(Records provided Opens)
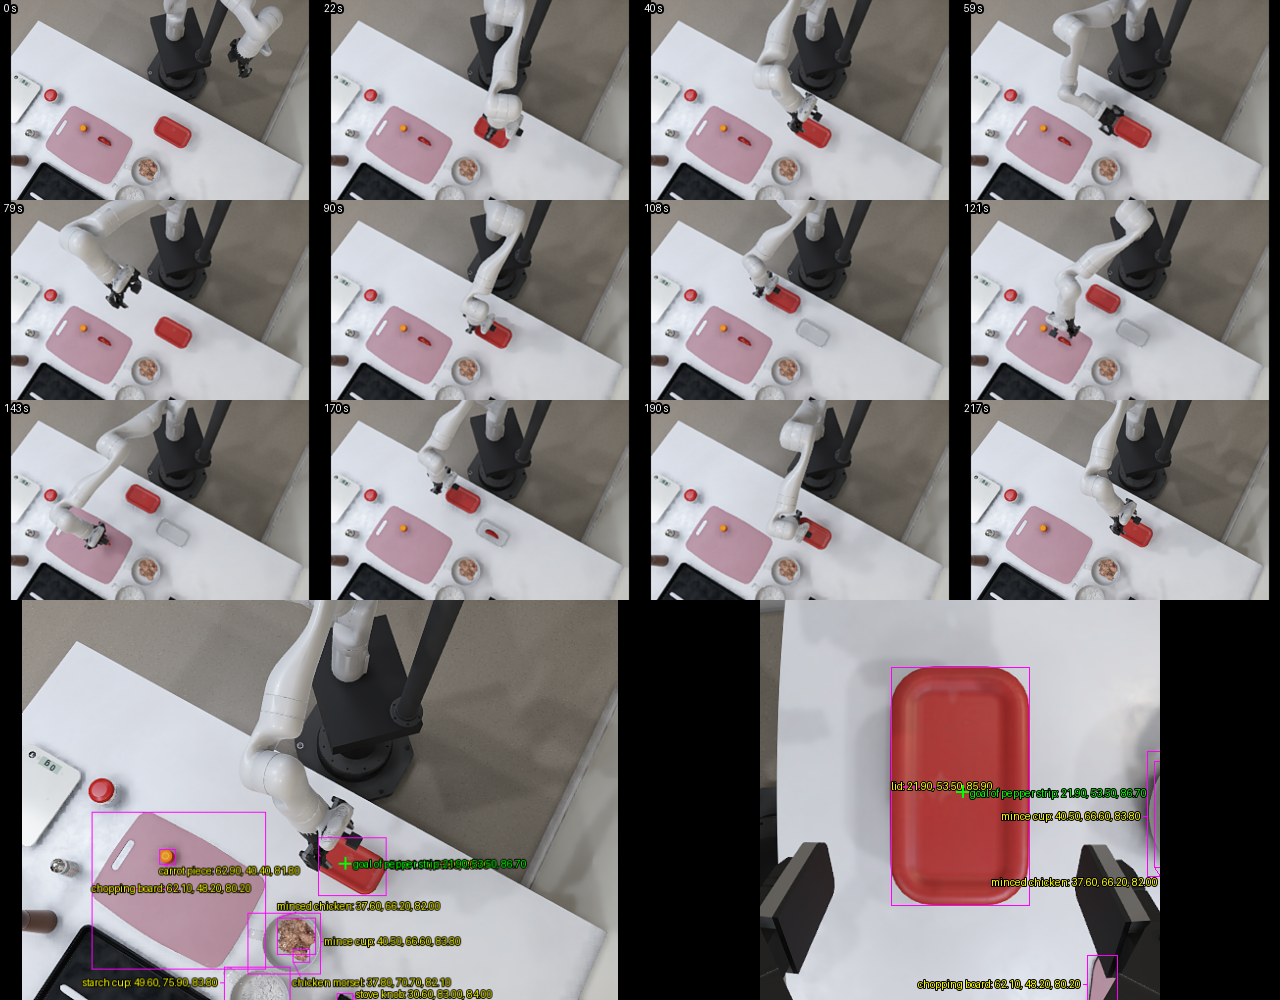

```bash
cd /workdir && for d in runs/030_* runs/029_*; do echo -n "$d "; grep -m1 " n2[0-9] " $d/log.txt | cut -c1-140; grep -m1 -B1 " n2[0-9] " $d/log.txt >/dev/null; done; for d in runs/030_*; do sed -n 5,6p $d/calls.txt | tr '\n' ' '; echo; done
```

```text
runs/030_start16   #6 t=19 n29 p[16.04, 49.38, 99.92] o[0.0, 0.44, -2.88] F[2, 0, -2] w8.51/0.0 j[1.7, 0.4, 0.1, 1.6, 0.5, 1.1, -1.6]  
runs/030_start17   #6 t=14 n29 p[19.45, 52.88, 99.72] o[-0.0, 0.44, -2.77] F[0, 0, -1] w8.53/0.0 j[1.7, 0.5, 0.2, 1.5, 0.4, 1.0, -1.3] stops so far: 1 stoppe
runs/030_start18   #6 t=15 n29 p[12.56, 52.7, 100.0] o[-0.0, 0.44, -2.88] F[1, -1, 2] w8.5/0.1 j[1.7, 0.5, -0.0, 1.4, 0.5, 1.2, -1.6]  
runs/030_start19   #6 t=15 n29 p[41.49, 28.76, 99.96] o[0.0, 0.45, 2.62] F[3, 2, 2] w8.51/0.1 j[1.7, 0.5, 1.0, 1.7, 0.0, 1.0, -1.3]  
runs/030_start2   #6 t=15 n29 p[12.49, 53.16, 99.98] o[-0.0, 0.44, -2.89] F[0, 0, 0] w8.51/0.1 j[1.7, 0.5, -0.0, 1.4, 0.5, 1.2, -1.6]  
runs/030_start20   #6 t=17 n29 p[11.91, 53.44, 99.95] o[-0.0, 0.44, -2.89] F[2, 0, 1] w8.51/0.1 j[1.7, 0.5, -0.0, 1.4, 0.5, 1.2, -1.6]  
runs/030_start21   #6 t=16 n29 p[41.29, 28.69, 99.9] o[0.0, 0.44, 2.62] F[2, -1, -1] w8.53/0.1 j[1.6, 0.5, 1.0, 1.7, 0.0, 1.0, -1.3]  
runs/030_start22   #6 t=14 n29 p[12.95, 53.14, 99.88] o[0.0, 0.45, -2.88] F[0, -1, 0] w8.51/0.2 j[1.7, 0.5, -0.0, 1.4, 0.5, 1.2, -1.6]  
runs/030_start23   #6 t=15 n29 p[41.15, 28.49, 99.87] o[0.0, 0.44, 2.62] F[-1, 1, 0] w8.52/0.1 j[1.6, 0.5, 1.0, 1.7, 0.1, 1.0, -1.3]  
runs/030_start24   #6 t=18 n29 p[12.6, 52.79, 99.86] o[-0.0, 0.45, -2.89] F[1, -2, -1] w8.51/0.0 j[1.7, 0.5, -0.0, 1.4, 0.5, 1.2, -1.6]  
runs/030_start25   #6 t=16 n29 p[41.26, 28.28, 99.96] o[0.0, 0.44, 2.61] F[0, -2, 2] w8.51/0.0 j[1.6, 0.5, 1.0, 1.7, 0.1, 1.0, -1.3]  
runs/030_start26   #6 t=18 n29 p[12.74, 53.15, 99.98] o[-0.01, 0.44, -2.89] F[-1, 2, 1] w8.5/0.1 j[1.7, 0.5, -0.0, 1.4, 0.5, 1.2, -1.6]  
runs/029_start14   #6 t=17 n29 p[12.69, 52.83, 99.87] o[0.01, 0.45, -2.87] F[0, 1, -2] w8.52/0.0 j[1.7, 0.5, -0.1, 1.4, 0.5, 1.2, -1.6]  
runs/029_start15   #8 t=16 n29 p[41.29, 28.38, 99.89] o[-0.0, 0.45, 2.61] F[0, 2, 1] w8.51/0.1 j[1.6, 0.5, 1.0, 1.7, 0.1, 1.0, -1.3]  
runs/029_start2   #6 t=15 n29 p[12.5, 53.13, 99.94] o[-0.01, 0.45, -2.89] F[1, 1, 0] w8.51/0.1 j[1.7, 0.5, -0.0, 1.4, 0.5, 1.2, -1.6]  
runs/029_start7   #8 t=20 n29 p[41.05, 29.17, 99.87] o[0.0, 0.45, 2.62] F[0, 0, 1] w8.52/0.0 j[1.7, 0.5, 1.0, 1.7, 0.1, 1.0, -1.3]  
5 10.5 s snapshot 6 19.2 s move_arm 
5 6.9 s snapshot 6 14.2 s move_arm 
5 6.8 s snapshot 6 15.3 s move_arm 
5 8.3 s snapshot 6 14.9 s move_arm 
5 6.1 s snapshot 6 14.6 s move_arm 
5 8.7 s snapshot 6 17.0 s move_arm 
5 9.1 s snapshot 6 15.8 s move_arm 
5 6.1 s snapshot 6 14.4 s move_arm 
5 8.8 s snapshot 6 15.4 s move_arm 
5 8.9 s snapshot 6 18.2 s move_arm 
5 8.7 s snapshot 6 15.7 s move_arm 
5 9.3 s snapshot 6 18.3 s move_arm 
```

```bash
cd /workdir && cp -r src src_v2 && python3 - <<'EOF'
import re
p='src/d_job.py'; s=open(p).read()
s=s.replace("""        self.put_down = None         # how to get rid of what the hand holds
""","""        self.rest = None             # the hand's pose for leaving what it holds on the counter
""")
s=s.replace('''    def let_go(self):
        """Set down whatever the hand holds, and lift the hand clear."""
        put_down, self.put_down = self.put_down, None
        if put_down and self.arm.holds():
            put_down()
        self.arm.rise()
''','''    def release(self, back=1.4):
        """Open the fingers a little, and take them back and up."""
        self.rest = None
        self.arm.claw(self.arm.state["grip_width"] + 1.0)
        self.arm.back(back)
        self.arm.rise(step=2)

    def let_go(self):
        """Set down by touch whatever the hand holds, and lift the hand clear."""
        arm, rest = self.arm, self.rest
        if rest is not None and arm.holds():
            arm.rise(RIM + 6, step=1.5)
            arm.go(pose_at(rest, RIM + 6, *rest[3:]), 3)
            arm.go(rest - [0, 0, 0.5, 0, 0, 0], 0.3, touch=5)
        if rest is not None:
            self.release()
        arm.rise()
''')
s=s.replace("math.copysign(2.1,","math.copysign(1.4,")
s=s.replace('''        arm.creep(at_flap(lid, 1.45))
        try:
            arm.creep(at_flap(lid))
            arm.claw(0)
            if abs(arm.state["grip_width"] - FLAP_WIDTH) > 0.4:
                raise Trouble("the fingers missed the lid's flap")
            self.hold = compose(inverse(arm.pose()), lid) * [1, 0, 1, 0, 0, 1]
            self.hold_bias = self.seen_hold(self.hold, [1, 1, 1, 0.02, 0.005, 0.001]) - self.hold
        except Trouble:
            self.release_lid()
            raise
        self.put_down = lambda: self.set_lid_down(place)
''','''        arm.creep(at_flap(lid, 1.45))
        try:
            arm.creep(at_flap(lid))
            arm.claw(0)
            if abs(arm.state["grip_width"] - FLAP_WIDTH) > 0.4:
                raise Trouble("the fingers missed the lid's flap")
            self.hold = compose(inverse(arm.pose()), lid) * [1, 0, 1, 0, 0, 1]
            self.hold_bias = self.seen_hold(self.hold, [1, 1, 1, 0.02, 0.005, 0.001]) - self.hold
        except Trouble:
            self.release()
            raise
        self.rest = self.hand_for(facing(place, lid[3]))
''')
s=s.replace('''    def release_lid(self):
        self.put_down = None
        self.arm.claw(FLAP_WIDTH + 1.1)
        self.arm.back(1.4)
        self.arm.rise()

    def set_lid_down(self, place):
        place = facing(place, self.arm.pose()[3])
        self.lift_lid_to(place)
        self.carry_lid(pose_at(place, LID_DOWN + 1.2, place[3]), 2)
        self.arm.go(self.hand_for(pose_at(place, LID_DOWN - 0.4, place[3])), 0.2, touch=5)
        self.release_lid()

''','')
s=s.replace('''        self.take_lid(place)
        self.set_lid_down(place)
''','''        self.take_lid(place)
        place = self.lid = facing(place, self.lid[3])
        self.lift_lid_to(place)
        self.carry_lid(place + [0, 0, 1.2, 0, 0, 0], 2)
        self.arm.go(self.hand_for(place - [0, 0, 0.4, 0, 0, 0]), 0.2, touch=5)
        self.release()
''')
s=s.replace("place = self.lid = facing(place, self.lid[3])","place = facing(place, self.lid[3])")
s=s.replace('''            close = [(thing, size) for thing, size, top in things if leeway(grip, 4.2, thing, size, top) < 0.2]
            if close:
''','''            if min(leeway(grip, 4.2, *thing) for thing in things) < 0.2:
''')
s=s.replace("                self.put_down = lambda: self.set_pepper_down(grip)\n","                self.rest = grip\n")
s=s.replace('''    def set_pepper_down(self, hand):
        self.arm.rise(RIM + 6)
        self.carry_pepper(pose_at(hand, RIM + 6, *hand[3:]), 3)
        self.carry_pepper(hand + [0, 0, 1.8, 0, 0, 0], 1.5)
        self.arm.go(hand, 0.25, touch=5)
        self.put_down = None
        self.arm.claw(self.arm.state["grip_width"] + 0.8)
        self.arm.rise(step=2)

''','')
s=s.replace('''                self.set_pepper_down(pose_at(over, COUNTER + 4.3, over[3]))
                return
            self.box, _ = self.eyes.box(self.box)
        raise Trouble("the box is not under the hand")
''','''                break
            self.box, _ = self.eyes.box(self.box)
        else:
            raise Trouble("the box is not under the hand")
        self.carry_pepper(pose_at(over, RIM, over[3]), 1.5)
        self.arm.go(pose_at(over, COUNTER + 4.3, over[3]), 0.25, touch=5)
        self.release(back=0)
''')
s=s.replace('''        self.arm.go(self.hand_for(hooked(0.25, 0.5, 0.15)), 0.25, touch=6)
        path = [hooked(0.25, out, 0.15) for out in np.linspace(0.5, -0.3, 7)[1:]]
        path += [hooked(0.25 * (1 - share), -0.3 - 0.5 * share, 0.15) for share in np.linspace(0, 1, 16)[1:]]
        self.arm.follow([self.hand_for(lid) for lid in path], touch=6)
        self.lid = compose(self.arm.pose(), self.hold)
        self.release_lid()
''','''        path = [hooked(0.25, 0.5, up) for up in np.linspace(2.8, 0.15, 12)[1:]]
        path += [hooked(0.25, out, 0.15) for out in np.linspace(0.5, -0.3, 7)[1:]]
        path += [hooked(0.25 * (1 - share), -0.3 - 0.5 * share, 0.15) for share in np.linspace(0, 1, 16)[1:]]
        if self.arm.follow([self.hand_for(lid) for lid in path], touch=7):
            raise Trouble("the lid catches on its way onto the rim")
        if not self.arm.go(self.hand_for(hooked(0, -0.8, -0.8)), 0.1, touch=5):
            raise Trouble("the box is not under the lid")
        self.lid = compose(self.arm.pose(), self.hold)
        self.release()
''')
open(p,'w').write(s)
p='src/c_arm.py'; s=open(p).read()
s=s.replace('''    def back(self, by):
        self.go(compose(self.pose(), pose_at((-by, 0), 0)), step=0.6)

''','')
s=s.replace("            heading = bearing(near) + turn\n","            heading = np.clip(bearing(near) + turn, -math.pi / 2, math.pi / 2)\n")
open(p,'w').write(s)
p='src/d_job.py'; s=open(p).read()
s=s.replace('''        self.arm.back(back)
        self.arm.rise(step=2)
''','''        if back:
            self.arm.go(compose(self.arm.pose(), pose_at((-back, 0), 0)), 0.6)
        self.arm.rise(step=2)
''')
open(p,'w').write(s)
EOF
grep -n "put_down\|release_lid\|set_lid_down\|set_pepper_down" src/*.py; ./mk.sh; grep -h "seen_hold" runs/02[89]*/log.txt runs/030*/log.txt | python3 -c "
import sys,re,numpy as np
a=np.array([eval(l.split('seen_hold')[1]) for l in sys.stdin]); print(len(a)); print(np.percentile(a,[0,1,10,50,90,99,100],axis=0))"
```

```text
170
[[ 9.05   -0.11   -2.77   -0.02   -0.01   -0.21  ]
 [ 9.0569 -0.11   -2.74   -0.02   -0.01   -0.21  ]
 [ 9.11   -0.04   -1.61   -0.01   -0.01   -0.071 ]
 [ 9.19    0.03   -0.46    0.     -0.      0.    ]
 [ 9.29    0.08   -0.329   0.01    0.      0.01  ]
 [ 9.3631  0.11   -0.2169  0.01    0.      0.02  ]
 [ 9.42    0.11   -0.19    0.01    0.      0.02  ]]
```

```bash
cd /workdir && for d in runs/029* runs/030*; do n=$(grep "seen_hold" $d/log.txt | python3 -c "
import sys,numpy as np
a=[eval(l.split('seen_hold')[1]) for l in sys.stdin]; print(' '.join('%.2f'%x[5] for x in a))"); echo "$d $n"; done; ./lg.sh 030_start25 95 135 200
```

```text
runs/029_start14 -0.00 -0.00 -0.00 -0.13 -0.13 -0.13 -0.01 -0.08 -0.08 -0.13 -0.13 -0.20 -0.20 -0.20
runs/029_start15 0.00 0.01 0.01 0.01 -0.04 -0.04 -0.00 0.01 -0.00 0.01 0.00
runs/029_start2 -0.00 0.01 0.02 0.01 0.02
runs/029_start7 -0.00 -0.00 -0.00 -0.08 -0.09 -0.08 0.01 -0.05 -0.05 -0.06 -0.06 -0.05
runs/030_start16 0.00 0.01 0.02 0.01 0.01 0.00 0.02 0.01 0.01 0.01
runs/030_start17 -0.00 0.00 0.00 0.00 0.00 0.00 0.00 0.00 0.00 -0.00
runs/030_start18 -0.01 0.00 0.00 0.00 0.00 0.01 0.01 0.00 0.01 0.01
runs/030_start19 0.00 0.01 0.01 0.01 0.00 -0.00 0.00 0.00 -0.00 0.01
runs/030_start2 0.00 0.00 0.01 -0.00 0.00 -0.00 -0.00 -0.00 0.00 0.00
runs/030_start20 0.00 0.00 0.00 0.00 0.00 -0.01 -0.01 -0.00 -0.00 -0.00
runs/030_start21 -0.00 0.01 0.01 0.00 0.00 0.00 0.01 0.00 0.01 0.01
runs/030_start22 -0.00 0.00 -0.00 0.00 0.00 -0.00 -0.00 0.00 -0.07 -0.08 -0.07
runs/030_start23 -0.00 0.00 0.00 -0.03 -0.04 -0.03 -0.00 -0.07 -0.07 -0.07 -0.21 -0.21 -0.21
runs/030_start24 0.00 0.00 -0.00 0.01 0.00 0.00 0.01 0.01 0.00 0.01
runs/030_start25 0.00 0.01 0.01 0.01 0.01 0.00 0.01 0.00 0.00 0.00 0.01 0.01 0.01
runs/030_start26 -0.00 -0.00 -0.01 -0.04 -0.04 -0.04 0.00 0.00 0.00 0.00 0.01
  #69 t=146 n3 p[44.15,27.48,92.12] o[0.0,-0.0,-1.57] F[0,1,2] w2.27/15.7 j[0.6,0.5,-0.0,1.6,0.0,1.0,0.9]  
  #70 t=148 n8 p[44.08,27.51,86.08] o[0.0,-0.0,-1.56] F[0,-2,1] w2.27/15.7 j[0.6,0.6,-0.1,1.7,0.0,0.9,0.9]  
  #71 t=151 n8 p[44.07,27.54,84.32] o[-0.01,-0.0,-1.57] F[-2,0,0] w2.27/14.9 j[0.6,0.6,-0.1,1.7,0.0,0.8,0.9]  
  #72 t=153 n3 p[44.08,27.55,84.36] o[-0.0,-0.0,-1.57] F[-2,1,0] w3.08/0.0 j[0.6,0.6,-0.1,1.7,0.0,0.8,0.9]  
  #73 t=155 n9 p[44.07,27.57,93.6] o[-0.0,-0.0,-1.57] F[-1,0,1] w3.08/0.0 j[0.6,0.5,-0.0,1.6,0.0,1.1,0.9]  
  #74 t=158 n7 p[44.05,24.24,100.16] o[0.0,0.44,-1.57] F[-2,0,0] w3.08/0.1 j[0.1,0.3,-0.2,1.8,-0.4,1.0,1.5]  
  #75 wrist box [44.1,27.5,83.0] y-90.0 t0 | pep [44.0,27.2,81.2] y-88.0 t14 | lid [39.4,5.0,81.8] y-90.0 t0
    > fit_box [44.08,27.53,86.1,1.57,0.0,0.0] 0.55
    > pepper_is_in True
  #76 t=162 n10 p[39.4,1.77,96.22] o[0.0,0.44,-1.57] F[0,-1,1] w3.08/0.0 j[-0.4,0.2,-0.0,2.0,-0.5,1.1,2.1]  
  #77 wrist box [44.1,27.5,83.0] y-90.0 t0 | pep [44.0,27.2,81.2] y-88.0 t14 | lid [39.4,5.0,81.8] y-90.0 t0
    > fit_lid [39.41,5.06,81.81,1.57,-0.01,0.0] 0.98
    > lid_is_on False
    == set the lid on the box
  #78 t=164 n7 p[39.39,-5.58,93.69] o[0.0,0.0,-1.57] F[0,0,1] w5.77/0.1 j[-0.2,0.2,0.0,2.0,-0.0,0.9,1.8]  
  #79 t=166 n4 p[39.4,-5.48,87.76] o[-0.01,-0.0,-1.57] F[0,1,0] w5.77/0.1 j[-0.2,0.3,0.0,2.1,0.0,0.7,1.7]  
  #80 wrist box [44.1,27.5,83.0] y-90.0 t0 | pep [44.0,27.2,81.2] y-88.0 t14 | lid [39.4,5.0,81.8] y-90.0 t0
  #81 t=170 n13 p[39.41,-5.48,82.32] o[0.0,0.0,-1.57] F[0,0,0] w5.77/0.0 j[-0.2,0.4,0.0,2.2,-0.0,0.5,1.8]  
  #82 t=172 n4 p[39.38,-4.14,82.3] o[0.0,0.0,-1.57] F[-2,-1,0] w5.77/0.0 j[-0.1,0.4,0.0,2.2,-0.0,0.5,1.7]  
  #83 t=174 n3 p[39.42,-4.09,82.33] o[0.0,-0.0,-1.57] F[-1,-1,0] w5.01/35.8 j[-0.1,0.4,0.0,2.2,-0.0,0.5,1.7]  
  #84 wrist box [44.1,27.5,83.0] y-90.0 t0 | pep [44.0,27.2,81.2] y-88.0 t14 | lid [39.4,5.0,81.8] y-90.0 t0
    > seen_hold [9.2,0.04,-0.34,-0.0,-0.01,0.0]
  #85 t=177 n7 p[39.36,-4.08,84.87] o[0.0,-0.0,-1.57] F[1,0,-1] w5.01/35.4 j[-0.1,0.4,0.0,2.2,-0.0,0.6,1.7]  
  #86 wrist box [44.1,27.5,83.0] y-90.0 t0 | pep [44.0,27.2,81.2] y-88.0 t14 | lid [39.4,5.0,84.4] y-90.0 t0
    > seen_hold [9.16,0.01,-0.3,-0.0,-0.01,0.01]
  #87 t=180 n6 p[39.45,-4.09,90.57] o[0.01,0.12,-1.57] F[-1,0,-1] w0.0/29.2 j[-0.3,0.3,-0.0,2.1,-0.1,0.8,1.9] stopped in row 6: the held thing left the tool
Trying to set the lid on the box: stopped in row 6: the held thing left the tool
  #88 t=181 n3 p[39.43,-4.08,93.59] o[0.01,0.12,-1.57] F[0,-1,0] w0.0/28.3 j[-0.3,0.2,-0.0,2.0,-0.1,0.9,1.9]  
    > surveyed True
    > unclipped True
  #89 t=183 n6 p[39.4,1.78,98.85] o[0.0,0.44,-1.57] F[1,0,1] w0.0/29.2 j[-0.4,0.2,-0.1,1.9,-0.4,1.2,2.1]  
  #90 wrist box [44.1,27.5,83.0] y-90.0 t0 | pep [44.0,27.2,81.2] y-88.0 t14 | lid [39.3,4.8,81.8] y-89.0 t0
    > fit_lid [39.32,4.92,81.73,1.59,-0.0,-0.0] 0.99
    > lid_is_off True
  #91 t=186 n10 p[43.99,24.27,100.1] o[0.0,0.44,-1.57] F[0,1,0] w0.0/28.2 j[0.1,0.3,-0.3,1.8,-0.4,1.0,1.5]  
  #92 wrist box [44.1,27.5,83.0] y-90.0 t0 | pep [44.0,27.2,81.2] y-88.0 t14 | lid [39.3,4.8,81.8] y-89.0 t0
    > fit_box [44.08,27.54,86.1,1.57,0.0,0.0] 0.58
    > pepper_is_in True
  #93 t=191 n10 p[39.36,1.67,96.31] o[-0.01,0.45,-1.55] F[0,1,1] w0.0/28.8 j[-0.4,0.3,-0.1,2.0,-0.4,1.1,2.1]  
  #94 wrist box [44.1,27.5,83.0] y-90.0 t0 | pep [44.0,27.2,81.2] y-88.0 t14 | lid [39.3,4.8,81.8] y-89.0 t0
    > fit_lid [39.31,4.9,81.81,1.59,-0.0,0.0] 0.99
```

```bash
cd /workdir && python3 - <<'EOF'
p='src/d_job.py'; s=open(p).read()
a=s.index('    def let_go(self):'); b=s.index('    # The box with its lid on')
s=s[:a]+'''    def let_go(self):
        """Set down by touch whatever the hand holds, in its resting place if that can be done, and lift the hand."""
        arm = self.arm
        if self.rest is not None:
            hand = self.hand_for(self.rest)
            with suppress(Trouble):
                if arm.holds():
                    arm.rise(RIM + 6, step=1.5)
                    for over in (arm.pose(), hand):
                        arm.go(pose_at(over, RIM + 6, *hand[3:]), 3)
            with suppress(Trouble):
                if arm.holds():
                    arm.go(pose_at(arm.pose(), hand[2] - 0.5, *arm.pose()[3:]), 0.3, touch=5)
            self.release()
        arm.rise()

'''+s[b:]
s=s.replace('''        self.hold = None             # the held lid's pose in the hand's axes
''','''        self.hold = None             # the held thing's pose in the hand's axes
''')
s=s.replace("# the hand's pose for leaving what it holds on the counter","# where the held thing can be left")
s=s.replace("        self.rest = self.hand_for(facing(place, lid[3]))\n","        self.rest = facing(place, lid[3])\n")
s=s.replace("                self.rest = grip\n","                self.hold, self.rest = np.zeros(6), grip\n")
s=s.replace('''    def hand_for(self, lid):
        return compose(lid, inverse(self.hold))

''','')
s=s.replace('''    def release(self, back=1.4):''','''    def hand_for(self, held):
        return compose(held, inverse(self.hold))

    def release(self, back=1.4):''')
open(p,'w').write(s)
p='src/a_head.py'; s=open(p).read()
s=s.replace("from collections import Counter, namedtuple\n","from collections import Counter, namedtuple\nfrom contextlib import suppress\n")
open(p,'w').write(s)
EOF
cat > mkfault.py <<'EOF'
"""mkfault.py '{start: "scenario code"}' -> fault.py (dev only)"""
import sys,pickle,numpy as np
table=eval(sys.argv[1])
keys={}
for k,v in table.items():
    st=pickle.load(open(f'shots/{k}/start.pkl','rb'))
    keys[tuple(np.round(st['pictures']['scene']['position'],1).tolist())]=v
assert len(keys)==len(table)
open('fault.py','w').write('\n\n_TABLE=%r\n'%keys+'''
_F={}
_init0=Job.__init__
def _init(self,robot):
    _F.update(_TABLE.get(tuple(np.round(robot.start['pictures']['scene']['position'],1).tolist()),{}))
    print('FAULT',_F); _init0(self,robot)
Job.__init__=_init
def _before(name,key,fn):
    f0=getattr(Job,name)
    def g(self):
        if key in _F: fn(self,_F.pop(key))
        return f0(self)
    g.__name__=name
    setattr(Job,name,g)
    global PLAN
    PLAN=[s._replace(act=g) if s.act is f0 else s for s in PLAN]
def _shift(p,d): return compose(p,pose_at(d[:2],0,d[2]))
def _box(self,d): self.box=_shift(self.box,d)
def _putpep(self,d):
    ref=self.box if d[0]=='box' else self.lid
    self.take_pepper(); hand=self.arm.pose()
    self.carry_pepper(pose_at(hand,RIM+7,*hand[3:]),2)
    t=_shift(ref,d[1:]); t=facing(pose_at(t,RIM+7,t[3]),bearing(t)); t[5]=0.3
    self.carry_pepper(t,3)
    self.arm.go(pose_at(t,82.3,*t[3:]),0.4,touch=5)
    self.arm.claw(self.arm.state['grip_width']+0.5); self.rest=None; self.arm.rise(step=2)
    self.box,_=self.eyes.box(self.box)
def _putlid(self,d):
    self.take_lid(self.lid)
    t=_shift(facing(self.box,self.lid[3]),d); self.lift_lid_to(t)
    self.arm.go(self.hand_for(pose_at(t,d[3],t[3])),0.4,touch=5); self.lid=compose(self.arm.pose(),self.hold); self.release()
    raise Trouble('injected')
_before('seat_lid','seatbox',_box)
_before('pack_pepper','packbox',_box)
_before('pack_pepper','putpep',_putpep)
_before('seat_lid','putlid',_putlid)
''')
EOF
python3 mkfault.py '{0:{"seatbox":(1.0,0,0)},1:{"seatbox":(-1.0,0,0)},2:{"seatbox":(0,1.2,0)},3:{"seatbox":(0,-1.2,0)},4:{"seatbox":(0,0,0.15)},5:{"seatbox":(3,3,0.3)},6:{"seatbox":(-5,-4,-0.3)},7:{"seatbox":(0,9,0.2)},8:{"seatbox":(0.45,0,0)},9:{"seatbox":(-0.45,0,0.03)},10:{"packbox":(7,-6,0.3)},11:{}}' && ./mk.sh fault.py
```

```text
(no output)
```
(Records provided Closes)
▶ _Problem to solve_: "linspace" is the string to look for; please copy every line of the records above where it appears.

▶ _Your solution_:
        path = [hooked(0.25, out, 0.15) for out in np.linspace(0.5, -0.3, 7)[1:]]
        path += [hooked(0.25 * (1 - share), -0.3 - 0.5 * share, 0.15) for share in np.linspace(0, 1, 16)[1:]]
''','''        path = [hooked(0.25, 0.5, up) for up in np.linspace(2.8, 0.15, 12)[1:]]
        path += [hooked(0.25, out, 0.15) for out in np.linspace(0.5, -0.3, 7)[1:]]
        path += [hooked(0.25 * (1 - share), -0.3 - 0.5 * share, 0.15) for share in np.linspace(0, 1, 16)[1:]]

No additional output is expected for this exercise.